People are more likely to correctly identify emotions when someone wears a transparent mask
People have trouble identifying the emotions of those who wear masks — but not when the face covering is transparent, a new study finds.
A joint research team from the Massachusetts Institute of Technology, Harvard Medical School and Massachusetts General Hospital examined how the widespread use of masks affects the ability to communicate non-verbally.
They compared the ability of the general population, health professionals and deaf people to identify a person’s emotion through both a normal opaque N95 mask and a transparent mask.
For each group, people were about four times more likely to correctly identify an emotion when the person wore a transparent mask.
Researchers found that in all three study groups, the general population (yellow), health professionals (blue), and hearing-impaired health professionals (grey), about 80% of them could identify the correct emotion of the man wearing the mask if it was transparent. When the mask was opaque, they could only correctly identify his emotion 20% of the time
Each survey participant was shown a video of a smiling man. In one he wore a transparent mask (right), in the other he wore a more standard opaque mask (left)
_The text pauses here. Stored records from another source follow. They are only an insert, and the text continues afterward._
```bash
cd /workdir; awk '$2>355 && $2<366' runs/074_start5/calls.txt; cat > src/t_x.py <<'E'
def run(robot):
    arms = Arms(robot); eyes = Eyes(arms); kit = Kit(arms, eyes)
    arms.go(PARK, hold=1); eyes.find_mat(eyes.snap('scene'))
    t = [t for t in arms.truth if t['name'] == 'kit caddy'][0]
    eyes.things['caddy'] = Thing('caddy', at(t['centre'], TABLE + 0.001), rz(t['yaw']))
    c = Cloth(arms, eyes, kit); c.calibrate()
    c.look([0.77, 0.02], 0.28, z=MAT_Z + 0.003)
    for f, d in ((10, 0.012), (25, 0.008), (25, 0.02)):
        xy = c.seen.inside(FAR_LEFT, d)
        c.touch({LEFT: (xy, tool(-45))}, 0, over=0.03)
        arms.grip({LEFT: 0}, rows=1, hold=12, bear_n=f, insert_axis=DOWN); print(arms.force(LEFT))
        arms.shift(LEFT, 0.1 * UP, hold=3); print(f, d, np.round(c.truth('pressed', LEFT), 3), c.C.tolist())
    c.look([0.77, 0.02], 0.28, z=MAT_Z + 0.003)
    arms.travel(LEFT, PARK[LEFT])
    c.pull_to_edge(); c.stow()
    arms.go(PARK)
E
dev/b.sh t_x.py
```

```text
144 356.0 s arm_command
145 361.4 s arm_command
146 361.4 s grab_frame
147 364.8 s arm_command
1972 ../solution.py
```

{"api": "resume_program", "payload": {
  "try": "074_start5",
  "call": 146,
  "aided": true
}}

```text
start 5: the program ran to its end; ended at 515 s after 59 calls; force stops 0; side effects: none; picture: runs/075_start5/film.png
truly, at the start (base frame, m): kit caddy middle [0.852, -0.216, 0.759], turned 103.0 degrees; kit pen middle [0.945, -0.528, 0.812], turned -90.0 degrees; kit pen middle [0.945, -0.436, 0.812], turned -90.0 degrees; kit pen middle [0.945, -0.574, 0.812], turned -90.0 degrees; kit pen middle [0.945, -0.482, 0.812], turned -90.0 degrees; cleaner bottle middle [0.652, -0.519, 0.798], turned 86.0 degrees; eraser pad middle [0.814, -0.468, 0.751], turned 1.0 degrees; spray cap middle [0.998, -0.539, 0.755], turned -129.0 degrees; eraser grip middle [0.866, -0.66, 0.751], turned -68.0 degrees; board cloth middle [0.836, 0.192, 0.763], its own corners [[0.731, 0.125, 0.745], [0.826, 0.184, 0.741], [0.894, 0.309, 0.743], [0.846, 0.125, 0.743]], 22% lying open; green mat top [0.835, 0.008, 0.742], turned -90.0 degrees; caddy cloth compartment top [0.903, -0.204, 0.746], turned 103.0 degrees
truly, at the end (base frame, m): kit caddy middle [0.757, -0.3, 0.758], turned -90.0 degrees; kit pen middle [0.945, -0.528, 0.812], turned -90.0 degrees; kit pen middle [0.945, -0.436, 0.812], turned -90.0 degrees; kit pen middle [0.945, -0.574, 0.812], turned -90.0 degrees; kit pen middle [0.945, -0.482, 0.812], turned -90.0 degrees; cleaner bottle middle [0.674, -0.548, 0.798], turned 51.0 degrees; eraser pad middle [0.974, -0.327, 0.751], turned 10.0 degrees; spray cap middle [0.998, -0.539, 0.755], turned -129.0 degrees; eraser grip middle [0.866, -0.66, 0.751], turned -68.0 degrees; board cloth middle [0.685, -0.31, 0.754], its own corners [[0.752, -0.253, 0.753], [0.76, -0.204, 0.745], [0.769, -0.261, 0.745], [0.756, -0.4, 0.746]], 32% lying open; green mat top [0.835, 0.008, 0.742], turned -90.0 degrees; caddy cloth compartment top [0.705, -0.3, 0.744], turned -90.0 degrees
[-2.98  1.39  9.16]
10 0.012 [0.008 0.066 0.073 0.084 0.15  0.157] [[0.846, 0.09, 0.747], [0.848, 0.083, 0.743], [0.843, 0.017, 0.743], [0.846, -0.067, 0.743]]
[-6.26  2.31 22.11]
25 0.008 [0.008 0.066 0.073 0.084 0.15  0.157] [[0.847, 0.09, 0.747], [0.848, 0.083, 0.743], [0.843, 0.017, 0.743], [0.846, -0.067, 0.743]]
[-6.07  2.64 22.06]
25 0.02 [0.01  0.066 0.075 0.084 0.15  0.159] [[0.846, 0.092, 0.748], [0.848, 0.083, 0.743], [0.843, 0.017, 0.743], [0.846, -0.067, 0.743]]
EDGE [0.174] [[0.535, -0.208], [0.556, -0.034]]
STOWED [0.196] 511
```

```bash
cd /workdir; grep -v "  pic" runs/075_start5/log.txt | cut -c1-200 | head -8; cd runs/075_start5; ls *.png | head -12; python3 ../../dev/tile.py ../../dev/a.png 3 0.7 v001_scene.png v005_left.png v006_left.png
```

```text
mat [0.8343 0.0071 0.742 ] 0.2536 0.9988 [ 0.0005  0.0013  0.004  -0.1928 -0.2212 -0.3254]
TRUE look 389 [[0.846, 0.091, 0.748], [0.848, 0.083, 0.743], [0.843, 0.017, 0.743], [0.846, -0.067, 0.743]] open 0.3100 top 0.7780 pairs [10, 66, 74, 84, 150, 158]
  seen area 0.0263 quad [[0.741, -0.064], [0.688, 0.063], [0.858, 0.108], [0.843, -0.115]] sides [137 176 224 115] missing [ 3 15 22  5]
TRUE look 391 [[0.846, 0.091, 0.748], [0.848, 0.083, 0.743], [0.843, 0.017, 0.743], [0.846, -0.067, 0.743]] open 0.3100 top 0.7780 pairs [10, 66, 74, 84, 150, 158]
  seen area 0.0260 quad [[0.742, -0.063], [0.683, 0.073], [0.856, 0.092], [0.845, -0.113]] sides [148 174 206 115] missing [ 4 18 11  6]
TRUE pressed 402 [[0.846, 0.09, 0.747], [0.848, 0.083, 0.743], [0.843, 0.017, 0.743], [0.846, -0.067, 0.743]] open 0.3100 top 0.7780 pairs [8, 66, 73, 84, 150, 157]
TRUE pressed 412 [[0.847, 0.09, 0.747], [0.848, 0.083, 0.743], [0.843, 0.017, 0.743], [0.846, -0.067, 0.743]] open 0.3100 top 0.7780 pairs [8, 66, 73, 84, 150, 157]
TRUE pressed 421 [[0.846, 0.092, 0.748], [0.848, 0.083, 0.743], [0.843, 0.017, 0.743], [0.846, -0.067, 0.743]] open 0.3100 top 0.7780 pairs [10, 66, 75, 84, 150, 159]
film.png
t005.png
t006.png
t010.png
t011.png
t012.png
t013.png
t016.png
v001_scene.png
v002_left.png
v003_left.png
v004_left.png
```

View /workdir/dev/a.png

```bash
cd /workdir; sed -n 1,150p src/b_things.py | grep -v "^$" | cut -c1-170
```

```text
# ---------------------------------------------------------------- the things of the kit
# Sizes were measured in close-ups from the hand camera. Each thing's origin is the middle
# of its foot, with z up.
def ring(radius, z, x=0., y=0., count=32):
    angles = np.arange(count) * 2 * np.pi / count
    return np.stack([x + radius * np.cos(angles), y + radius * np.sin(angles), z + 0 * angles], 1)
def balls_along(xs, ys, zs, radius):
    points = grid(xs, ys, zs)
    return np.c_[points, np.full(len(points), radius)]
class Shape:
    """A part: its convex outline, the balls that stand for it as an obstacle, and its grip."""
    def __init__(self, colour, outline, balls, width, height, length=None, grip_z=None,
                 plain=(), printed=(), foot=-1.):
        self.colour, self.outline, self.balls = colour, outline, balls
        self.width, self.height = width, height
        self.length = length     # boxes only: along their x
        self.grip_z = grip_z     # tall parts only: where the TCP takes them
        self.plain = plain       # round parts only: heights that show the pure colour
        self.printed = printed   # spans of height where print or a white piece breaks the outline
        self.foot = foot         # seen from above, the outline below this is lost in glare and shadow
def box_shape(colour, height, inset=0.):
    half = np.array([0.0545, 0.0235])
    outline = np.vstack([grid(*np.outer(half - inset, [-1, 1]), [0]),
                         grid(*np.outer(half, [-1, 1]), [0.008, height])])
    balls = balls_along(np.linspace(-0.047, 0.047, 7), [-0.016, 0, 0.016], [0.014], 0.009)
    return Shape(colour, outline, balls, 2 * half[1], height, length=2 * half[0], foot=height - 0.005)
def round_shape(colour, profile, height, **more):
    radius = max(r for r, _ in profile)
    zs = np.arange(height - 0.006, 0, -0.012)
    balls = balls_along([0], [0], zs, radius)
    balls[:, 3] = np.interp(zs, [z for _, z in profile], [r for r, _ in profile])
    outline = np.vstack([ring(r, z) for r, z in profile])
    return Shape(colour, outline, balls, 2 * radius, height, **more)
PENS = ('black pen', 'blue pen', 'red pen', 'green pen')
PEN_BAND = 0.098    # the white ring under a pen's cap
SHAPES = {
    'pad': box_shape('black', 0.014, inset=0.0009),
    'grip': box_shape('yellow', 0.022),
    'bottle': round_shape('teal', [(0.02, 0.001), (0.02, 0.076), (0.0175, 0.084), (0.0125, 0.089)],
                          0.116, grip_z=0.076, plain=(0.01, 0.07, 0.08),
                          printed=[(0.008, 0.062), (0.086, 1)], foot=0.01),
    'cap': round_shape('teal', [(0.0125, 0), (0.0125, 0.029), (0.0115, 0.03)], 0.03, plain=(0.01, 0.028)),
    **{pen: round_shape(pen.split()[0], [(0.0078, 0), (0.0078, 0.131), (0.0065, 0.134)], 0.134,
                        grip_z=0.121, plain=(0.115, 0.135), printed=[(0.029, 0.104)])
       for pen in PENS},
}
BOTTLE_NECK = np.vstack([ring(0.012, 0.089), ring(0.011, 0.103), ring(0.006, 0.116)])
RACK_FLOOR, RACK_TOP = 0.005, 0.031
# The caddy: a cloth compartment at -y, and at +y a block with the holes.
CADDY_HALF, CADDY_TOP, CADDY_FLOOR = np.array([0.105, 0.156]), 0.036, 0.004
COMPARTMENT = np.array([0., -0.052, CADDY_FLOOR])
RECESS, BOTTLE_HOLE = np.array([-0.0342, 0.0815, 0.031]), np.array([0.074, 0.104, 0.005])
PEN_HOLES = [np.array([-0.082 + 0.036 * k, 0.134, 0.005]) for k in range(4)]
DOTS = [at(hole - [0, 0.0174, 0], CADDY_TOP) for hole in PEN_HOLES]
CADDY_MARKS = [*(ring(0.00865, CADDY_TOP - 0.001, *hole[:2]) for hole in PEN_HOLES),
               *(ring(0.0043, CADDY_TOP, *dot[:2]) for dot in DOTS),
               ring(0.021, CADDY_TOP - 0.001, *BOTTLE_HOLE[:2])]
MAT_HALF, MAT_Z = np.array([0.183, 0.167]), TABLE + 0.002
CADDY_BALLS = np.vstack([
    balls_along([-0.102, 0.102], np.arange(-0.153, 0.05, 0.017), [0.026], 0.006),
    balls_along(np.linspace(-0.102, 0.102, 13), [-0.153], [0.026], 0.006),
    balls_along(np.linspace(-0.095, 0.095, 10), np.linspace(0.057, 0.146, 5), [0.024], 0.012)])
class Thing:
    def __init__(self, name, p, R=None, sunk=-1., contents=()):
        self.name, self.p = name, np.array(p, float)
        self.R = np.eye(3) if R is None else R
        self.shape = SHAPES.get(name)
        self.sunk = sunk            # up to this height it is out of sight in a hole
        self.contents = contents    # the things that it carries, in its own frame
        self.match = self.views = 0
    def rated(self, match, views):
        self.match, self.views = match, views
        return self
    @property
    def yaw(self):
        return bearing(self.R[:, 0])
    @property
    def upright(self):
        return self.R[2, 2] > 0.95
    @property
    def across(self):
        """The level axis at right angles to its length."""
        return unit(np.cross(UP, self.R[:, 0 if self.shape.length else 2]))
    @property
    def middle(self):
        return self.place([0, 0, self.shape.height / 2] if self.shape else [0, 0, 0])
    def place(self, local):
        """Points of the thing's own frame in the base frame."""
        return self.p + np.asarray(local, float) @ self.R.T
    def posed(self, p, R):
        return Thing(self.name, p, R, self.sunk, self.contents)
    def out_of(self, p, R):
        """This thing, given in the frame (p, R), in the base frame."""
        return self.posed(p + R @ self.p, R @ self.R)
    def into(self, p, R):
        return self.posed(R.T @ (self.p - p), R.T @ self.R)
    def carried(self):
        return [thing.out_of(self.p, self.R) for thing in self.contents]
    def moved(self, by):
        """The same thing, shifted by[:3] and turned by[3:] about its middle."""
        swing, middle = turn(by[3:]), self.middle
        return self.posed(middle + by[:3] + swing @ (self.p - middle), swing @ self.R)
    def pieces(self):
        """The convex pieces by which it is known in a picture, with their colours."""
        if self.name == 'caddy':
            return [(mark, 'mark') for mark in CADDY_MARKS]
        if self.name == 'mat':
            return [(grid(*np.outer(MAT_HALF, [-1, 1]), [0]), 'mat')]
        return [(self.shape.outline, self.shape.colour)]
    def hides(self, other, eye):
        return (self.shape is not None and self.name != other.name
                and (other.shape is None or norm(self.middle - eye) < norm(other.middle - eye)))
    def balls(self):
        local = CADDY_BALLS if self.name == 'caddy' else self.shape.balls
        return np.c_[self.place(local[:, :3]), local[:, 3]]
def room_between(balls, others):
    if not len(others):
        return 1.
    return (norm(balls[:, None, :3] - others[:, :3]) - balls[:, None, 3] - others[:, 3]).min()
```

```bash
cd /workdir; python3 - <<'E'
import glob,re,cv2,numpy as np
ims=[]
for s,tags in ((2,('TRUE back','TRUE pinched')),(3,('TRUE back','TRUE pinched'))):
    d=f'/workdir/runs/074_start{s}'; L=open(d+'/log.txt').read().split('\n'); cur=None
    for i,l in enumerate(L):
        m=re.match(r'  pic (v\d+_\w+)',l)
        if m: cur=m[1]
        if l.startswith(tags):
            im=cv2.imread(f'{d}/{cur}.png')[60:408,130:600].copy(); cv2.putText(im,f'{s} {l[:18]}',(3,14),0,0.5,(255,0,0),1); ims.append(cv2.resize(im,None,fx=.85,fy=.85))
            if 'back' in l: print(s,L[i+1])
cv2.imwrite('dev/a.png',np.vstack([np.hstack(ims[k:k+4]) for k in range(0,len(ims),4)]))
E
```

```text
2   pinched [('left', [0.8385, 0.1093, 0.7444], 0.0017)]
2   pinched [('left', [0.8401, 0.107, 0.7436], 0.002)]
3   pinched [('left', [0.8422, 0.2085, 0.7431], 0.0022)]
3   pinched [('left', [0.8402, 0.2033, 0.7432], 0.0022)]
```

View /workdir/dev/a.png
Researchers, who presented their findings Monday in JAMA network opened, recruited 1,000 participants, who divided into three groups.
The first was the general population, a group that was not used to wearing or handling people in masks before the pandemic.
There was also a group of health professionals, who were used to communicating regularly with people wearing masks in the workplace, even pre-pandemic.
The latter group consisted of hearing-impaired health professionals, who regularly use non-verbal communication and can recognize some signs of emotion better than others.
In total, there were 1,000 participants in the general population, 123 as caregivers and 45 deaf or hard of hearing caregivers.
While the transparent masks increased people’s ability to correctly identify each other’s emotions, only 45% of the general population said they would be comfortable with the regular use of those types of masks.
They were shown video clips of one of the study authors smiling while wearing a mask, half wearing an opaque mask and the other half wearing a transparent mask.
The participants were asked if they could identify which emotion the man was displaying, whether they knew happy, sad or not.
For the general population, which would have the lease experience of reading facial expressions through masks, only 20 percent correctly identified the man as happy, and nearly 70 percent responded that they weren’t sure.
By comparison, 78 percent of the general population — nearly four times as many — could recognize their emotion when wearing a transparent mask.
A similar trend was also found in the other two study groups.
Just over 20 percent of health professionals could identify the man as happy when wearing an opaque mask, and nearly 80 percent said they didn’t know.
When he wore a transparent mask, 88 percent were able to recognize his emotions.
“Our research found that there is a need to address communication barriers related to mask use, especially among people who are not [hearing impaired]’, researchers wrote.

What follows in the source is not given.